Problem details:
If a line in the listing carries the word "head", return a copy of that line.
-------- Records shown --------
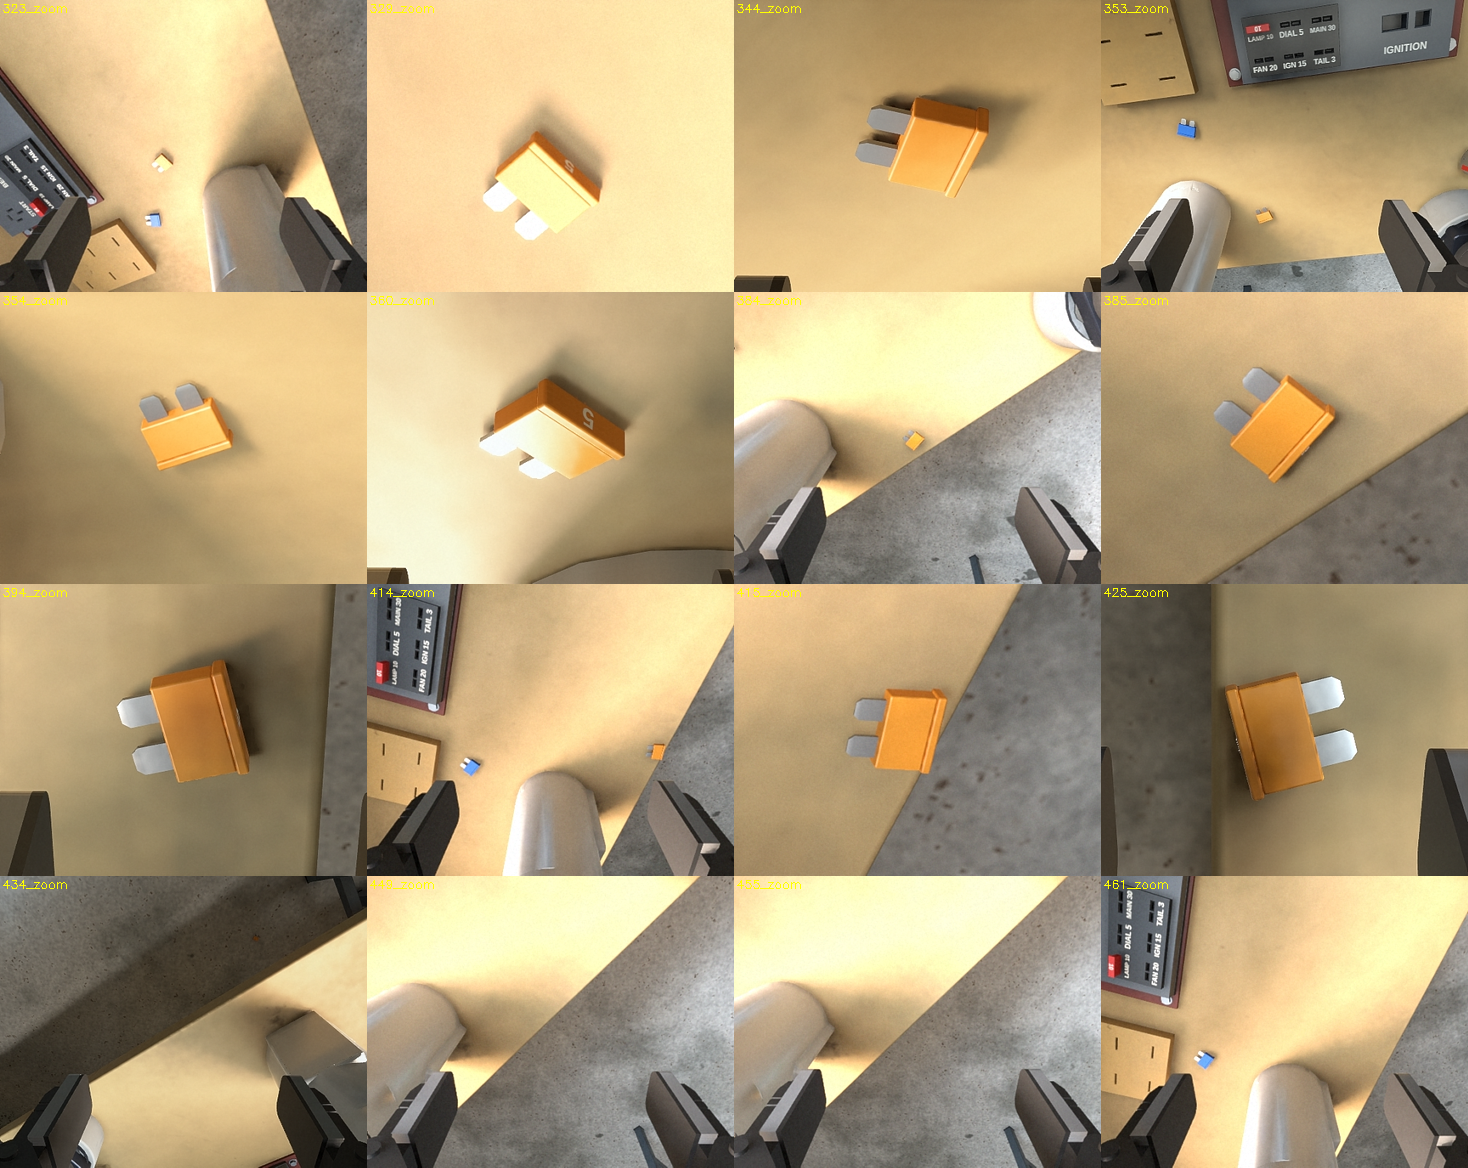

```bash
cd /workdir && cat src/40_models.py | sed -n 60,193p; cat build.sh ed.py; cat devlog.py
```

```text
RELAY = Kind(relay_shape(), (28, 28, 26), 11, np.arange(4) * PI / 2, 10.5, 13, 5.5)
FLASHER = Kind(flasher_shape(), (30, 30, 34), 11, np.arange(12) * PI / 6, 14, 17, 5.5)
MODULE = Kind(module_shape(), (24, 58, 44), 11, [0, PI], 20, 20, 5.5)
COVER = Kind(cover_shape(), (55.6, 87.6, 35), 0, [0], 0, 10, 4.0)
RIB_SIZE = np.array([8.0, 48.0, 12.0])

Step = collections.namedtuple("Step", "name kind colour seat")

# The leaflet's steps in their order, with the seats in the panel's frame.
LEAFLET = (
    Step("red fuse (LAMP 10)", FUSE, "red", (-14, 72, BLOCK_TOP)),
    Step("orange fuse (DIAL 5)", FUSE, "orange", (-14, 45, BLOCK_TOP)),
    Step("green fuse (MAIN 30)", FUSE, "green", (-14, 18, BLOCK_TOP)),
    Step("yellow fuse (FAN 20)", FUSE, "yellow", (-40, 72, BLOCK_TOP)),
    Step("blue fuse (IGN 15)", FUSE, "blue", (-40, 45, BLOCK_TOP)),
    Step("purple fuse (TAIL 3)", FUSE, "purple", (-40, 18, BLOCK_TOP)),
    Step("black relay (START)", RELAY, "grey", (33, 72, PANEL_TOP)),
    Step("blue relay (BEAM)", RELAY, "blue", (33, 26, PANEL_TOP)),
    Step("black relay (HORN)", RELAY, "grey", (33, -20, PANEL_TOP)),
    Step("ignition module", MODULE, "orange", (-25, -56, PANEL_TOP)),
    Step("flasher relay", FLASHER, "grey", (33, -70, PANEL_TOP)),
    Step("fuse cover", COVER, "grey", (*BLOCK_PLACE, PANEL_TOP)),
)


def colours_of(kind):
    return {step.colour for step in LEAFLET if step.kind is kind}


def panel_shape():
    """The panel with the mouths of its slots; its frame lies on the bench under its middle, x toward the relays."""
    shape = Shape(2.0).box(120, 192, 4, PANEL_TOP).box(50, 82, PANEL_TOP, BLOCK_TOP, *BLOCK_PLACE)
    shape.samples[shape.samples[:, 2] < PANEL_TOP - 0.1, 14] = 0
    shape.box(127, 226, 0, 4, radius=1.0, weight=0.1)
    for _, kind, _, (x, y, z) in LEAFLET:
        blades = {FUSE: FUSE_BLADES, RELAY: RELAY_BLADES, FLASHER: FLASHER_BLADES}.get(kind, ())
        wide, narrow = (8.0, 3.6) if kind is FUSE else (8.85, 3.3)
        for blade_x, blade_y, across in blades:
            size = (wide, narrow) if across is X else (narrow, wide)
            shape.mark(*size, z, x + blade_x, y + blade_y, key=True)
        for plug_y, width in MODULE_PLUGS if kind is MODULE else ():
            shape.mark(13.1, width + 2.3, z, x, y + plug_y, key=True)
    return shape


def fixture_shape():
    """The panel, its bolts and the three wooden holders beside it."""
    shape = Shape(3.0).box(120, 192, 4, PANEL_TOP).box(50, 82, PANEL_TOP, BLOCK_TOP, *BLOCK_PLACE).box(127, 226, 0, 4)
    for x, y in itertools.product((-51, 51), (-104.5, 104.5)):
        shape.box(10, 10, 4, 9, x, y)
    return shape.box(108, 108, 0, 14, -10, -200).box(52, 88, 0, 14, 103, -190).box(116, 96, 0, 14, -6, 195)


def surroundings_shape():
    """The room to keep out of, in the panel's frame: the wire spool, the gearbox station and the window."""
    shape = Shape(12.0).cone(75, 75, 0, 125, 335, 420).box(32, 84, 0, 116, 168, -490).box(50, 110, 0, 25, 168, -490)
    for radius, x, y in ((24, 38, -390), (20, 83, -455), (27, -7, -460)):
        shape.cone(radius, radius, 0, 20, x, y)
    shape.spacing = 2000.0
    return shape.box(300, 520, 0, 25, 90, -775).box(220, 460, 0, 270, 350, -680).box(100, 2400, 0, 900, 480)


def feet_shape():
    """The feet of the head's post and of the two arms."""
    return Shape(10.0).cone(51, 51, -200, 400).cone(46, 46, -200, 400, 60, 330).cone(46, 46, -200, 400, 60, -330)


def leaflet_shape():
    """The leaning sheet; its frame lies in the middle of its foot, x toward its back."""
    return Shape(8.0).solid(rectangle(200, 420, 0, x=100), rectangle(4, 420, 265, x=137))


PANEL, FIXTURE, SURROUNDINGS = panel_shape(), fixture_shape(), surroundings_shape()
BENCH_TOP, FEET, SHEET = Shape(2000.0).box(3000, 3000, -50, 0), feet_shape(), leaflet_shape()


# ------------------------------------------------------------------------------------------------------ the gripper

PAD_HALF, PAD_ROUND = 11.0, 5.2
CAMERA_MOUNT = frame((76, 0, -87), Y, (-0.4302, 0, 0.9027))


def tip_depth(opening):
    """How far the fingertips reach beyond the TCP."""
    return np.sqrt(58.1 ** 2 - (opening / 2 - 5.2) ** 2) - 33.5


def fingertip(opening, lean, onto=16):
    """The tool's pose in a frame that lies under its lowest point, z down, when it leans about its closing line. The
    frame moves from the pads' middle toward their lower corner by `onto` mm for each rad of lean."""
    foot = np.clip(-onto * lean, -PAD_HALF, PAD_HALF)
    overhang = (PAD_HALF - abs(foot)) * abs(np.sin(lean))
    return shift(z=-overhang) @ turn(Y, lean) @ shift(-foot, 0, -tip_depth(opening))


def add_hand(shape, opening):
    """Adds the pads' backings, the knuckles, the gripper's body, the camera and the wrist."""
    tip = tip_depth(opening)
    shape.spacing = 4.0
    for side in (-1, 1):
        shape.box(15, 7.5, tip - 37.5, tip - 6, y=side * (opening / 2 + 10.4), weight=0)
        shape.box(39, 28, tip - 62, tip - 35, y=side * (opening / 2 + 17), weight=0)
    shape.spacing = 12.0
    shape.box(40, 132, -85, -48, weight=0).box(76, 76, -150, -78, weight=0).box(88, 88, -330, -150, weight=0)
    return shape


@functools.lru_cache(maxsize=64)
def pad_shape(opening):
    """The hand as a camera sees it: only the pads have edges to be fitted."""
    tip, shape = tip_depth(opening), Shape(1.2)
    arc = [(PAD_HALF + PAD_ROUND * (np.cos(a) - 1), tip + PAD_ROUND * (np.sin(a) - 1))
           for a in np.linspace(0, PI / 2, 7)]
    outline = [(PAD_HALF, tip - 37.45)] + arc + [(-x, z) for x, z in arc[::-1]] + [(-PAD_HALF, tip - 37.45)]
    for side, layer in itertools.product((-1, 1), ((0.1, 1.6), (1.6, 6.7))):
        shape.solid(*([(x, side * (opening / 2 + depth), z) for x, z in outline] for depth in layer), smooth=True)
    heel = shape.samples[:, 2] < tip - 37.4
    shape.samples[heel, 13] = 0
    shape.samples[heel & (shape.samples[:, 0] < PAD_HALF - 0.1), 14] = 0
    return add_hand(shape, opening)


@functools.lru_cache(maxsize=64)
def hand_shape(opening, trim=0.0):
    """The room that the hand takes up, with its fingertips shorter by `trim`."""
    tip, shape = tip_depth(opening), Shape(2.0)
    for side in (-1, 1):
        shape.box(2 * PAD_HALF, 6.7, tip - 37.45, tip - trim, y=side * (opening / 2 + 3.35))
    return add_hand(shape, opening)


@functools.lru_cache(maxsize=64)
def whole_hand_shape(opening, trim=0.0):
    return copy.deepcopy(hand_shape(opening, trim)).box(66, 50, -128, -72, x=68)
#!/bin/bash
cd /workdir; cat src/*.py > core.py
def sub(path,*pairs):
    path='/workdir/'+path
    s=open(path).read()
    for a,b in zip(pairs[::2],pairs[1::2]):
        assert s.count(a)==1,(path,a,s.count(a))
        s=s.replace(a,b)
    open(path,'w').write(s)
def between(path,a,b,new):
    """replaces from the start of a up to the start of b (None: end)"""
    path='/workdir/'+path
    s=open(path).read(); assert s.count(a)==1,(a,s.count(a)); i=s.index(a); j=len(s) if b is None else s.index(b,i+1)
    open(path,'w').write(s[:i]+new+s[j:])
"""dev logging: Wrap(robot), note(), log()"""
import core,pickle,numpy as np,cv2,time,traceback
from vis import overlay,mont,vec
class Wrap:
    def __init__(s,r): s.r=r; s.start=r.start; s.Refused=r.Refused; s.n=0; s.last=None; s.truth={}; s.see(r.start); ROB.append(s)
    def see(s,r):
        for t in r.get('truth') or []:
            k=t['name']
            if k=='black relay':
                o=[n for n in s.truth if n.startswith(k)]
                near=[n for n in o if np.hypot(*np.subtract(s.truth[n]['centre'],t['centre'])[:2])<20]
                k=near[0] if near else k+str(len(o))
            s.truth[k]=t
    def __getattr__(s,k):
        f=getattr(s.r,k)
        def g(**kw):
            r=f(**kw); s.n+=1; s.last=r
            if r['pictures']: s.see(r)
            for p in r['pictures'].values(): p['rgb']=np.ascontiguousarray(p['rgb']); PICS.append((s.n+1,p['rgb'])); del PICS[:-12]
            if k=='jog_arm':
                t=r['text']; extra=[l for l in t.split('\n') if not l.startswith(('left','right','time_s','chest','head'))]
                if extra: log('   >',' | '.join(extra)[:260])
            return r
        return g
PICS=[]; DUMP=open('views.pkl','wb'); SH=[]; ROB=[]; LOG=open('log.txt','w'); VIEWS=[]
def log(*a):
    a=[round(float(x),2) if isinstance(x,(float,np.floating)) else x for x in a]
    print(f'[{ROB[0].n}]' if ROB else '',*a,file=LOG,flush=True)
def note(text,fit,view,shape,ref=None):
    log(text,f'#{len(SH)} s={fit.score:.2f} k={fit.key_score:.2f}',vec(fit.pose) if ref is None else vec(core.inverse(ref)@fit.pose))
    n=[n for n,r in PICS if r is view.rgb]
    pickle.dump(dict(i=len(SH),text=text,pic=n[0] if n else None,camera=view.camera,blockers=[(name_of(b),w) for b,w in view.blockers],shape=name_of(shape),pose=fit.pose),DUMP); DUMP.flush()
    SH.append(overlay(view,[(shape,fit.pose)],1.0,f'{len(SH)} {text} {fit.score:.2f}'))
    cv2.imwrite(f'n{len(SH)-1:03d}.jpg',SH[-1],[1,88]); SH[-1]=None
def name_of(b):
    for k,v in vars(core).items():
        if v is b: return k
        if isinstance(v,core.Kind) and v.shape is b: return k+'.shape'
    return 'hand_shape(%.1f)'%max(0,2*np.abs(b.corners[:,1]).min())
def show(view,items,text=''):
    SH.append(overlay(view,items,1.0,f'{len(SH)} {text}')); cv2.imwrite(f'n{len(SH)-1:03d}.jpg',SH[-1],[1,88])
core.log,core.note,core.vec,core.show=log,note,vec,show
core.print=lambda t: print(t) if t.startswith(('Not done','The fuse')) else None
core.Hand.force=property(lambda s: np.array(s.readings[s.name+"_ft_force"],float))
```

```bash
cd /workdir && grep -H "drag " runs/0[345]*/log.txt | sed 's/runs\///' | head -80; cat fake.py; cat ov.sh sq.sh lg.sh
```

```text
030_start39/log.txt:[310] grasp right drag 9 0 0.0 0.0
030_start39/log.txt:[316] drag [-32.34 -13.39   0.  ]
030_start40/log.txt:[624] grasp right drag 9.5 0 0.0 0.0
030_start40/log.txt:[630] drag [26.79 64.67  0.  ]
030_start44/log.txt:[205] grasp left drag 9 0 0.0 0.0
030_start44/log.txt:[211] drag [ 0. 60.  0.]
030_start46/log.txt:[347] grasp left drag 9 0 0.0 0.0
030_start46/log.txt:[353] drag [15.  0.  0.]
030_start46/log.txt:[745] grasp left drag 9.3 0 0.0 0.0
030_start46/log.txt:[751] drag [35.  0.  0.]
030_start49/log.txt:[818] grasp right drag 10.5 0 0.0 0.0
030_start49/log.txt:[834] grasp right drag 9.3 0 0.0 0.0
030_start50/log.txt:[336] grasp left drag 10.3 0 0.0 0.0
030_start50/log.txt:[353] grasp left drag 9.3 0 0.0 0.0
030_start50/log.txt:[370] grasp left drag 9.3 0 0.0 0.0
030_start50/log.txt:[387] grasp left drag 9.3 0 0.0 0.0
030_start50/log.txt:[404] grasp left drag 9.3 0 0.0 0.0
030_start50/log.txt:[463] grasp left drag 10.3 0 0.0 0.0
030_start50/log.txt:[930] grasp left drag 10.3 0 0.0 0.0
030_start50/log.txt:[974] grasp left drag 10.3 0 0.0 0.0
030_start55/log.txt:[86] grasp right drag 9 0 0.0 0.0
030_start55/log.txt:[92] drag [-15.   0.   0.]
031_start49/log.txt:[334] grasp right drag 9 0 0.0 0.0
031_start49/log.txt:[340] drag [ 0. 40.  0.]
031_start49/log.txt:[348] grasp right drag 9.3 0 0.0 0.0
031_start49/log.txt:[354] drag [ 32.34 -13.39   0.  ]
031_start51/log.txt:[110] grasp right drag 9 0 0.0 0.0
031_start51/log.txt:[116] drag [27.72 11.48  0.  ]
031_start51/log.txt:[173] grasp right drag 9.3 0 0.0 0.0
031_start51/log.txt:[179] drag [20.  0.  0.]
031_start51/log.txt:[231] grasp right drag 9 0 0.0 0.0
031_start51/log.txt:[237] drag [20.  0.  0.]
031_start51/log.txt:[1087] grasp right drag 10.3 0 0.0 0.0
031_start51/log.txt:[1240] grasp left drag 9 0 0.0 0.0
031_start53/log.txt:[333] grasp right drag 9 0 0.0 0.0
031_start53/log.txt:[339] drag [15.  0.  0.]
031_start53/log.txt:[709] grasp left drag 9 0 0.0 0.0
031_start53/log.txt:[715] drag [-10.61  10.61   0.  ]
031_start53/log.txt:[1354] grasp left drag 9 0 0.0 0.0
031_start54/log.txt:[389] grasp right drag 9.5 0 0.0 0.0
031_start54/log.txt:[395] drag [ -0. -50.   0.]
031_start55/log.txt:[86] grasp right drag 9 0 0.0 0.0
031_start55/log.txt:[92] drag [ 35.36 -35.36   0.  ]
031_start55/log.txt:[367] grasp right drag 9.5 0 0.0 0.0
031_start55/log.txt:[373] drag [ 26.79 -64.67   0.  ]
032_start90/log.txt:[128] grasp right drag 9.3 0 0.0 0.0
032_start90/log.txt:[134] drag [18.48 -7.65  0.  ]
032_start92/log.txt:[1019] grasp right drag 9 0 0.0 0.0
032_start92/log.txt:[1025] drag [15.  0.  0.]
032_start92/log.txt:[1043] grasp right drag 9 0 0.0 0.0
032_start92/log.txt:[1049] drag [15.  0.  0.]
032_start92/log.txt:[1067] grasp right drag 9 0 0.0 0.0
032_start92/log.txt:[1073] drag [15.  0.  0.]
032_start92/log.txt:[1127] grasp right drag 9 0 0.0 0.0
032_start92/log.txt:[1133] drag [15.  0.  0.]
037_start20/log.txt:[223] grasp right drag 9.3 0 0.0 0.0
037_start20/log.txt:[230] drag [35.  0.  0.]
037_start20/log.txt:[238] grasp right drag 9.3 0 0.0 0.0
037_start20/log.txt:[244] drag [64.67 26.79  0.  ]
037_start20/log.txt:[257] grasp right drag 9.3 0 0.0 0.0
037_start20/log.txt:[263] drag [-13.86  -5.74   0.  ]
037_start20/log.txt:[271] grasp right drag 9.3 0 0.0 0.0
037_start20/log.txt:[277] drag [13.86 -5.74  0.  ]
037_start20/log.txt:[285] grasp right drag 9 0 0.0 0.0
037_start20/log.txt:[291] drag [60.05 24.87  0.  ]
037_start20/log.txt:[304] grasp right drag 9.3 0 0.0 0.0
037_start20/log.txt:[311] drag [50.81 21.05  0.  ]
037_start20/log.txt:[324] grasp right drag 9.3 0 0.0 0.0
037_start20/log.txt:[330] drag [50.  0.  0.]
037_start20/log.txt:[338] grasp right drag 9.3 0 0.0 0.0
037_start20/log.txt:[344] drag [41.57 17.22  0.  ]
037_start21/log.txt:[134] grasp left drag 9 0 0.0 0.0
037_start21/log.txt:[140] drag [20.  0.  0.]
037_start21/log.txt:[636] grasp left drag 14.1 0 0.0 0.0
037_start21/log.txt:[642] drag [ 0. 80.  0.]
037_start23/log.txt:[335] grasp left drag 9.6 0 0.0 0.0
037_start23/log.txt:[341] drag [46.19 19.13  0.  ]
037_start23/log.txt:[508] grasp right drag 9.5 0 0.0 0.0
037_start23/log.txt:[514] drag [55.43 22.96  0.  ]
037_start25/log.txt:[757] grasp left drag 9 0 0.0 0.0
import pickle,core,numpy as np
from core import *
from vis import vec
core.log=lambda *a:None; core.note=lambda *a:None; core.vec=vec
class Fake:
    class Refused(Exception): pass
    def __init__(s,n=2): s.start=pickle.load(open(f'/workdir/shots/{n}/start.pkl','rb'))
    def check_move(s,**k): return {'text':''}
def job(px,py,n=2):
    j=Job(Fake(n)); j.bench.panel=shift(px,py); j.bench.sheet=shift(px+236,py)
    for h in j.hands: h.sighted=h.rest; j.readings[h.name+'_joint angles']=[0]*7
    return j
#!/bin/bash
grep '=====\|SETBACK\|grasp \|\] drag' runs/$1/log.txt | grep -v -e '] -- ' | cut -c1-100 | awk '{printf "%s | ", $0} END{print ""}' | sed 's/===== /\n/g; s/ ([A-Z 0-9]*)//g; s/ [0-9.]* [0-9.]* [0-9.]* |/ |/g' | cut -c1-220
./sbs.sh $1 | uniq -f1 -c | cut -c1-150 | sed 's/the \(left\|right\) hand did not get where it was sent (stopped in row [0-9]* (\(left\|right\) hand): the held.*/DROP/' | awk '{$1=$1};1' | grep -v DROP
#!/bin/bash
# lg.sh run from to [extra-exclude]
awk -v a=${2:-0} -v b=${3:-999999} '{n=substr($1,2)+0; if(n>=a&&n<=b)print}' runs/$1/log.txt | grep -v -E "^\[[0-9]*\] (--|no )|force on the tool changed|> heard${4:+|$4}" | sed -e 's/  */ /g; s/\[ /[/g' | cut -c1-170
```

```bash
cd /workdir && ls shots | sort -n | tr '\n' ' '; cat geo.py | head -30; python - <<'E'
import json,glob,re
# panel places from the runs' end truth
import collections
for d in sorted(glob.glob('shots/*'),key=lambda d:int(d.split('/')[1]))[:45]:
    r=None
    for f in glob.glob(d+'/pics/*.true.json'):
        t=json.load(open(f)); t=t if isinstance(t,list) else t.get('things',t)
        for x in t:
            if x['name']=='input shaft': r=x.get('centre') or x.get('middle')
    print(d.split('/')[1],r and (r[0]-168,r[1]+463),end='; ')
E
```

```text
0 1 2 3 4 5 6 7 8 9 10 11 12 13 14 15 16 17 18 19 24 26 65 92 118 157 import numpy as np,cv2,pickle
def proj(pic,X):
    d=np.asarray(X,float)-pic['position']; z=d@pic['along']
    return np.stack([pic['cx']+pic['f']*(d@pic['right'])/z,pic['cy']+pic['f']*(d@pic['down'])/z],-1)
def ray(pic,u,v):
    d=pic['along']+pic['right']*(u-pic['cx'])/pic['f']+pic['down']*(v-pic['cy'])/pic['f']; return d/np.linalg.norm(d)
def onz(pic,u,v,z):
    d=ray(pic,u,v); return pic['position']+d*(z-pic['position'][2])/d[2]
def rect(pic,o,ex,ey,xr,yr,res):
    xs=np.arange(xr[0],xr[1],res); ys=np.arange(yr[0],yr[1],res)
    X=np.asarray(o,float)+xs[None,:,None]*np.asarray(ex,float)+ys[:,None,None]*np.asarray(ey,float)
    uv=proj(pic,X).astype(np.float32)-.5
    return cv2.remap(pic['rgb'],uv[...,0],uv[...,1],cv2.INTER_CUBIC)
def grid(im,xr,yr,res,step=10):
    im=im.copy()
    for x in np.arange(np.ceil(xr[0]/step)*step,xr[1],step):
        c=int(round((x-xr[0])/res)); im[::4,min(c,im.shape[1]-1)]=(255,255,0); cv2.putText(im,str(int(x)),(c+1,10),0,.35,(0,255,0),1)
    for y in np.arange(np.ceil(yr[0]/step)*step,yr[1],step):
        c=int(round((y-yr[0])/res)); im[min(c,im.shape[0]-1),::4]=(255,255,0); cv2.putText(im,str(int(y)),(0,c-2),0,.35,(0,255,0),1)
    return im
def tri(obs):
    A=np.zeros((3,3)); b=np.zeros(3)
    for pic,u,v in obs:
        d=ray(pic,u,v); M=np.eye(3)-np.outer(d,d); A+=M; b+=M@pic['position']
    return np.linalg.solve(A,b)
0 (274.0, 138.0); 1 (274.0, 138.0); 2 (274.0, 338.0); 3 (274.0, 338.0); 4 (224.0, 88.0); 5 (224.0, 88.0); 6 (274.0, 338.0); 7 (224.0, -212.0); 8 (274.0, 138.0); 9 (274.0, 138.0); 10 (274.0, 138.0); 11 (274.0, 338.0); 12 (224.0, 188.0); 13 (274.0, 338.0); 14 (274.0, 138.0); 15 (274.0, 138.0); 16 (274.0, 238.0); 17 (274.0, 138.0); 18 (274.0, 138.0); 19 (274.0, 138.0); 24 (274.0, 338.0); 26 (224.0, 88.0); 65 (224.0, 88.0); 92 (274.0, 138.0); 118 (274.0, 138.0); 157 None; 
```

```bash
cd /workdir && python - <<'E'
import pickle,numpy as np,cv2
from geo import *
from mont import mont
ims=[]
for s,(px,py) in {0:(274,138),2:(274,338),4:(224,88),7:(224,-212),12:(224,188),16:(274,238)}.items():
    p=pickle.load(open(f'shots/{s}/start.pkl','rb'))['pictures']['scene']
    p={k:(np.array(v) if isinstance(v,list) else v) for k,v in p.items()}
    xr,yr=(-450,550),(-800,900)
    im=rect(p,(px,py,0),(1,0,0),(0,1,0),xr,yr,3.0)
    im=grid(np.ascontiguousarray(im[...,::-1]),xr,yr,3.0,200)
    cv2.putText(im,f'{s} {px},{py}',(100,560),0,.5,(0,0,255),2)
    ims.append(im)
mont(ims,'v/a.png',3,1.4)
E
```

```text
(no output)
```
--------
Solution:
    """The feet of the head's post and of the two arms."""
                t=r['text']; extra=[l for l in t.split('\n') if not l.startswith(('left','right','time_s','chest','head'))]
cd /workdir && grep -H "drag " runs/0[345]*/log.txt | sed 's/runs\///' | head -80; cat fake.py; cat ov.sh sq.sh lg.sh
cd /workdir && ls shots | sort -n | tr '\n' ' '; cat geo.py | head -30; python - <<'E'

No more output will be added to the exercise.